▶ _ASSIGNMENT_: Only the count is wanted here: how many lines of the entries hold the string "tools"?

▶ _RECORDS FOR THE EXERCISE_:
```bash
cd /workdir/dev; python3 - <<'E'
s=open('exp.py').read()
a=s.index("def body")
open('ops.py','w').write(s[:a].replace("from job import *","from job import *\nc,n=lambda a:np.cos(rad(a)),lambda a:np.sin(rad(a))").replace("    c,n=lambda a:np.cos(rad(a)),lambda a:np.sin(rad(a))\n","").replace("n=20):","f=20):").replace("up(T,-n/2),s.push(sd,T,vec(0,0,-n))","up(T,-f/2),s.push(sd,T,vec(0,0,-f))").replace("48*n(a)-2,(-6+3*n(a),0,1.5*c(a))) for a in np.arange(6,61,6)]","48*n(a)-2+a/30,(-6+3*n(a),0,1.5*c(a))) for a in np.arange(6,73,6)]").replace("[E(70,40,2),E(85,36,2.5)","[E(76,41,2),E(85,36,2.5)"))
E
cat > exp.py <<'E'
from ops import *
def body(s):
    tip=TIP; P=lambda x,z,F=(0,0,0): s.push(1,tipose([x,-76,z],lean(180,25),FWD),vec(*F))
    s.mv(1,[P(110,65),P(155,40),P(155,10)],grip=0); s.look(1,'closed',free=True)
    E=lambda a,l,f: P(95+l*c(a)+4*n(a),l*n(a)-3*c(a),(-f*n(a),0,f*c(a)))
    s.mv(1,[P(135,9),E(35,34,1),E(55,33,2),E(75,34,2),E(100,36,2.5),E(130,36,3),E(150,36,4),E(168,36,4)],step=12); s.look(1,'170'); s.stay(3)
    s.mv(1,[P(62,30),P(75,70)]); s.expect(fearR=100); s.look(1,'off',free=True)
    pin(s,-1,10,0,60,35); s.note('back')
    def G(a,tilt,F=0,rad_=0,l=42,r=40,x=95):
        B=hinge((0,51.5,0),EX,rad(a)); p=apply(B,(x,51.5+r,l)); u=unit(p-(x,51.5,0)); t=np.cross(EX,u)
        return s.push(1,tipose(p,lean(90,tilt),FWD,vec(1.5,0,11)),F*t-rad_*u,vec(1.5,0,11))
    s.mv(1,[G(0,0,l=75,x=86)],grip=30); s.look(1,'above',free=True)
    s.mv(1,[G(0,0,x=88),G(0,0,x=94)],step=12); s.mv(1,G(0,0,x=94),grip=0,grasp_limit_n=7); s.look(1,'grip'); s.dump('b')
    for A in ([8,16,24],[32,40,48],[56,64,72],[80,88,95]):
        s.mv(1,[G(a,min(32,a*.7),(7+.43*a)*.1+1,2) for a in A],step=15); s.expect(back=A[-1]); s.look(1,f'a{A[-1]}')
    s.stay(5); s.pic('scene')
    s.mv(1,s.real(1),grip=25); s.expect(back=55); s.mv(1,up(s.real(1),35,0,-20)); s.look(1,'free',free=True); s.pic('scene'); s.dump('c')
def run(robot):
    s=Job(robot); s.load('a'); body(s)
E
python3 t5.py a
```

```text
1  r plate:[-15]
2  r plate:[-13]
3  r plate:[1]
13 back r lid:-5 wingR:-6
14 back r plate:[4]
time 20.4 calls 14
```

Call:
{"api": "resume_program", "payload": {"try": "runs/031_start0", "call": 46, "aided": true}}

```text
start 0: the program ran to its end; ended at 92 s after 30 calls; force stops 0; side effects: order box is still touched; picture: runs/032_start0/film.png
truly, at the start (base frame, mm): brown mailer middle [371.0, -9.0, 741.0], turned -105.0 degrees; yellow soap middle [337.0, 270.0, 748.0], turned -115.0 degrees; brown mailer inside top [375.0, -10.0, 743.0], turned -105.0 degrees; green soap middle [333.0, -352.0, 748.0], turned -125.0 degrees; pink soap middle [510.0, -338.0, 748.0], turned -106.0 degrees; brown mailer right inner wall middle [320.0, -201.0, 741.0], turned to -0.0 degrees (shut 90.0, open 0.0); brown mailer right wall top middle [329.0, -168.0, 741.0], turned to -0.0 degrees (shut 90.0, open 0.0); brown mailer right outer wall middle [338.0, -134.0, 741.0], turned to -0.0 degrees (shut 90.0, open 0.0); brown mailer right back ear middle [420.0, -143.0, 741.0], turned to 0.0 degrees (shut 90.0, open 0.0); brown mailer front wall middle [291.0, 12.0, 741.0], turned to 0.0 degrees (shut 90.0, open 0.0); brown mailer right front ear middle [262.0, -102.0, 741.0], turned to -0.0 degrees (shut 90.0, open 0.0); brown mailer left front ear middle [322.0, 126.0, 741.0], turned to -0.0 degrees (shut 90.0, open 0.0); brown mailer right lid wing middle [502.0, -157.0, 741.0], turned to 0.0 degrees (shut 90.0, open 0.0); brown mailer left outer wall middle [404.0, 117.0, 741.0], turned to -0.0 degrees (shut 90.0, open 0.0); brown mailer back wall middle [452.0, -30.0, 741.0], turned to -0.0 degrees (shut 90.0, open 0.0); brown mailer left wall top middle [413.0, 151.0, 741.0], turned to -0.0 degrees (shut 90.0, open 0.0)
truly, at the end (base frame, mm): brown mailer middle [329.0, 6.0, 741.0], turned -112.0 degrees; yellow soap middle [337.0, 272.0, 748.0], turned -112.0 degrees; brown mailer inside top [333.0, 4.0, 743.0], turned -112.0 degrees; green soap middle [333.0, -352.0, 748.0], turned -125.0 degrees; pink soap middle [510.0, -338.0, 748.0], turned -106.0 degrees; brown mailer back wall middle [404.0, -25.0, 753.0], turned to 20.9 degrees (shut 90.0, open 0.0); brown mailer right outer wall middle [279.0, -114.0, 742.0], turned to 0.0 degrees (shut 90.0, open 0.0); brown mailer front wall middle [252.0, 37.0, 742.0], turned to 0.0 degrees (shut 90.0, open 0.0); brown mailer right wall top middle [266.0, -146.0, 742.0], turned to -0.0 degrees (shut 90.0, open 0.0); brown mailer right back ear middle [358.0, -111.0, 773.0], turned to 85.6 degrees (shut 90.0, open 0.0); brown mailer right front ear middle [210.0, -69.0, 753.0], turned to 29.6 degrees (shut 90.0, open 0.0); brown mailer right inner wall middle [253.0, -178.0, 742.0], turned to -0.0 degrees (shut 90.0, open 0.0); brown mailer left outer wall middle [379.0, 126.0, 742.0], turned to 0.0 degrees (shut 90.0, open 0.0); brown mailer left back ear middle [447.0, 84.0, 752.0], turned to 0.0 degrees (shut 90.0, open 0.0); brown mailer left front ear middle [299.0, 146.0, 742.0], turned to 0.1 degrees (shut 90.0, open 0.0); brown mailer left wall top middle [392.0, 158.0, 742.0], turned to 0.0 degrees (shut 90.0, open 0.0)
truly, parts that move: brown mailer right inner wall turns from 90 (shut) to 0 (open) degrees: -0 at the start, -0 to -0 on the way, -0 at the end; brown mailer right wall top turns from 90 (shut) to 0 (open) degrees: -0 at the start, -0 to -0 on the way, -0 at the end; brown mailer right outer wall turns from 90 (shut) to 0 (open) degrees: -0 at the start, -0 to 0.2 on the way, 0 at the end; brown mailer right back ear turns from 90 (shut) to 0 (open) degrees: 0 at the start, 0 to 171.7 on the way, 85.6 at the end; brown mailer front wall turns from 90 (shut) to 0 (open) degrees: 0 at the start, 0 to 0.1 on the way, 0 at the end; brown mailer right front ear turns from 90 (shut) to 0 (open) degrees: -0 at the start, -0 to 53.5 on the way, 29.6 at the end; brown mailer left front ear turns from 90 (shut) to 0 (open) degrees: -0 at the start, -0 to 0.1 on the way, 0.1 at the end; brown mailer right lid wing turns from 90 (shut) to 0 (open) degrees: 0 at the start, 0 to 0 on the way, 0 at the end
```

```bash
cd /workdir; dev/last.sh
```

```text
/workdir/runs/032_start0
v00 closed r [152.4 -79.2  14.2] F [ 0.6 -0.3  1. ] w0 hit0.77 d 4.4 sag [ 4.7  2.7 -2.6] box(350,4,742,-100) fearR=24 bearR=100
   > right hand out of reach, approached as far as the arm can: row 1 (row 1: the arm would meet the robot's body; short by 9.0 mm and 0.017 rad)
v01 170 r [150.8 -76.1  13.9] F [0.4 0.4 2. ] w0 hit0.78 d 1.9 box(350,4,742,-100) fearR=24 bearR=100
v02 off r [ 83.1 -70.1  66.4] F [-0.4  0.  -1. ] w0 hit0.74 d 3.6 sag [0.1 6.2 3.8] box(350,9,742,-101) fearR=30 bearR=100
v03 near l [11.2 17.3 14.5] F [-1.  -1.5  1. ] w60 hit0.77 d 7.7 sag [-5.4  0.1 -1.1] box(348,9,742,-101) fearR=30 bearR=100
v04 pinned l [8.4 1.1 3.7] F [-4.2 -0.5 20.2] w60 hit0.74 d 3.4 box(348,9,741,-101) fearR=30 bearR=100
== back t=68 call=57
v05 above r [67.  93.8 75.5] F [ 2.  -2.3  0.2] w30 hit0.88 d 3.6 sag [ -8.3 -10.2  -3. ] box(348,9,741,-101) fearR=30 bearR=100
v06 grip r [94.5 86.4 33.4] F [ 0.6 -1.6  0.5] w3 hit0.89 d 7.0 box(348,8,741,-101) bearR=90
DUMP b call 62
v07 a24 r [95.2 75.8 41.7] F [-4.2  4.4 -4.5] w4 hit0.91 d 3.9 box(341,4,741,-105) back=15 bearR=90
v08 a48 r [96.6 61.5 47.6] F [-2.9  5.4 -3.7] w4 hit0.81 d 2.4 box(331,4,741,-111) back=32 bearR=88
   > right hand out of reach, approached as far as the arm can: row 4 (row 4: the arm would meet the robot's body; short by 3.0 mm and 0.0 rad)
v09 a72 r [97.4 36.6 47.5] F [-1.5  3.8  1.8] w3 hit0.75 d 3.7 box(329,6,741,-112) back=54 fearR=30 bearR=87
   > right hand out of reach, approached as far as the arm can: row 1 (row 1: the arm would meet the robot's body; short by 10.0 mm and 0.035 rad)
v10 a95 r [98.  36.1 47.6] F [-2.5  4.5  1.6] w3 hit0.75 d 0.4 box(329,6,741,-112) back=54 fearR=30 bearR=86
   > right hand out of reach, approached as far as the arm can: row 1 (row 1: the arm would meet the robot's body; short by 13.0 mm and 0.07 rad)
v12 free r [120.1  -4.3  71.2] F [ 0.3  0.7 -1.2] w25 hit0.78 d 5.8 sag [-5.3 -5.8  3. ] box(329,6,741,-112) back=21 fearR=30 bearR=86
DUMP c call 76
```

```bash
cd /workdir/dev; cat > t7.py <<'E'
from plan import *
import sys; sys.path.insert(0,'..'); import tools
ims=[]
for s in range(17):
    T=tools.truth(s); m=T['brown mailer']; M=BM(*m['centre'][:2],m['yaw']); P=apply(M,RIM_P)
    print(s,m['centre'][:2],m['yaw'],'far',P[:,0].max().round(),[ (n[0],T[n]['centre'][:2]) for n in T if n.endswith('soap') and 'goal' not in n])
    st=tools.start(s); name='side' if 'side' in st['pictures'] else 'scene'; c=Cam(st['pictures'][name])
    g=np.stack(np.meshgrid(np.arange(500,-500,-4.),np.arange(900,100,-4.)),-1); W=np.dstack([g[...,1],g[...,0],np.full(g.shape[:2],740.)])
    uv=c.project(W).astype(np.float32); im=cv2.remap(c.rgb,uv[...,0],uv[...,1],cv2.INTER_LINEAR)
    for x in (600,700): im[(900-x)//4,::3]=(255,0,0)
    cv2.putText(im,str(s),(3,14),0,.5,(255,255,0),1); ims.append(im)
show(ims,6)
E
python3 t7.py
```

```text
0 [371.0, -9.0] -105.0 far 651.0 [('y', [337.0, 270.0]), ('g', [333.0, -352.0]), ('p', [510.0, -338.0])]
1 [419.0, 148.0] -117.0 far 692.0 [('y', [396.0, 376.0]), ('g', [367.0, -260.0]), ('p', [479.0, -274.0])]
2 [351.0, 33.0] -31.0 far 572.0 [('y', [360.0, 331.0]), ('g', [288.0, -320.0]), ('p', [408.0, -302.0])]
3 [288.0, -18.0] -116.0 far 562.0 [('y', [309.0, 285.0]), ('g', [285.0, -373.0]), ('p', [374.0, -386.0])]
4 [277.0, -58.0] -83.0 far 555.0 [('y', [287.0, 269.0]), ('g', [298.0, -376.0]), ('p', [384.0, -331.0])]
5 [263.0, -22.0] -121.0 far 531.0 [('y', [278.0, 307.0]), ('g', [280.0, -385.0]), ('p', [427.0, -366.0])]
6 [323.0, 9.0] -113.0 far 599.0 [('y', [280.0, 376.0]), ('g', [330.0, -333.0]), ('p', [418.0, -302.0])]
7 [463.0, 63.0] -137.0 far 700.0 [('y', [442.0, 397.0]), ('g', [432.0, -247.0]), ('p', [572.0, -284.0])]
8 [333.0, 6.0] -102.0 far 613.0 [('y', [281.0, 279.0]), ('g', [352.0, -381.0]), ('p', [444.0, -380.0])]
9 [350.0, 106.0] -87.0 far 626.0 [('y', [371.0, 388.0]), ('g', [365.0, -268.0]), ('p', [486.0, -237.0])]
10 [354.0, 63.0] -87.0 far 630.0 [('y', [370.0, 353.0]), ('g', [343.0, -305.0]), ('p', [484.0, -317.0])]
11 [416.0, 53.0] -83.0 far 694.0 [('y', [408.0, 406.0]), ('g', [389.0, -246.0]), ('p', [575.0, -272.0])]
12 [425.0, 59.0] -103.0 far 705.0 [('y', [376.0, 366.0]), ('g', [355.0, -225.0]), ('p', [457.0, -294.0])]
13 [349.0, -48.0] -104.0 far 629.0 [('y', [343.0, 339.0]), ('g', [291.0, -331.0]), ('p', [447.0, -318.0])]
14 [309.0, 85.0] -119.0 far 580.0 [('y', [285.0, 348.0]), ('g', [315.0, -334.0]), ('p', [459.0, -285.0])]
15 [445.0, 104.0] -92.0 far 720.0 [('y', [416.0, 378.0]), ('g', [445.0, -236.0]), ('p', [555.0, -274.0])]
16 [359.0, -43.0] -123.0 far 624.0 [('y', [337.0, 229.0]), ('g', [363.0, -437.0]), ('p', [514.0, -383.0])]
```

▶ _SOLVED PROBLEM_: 3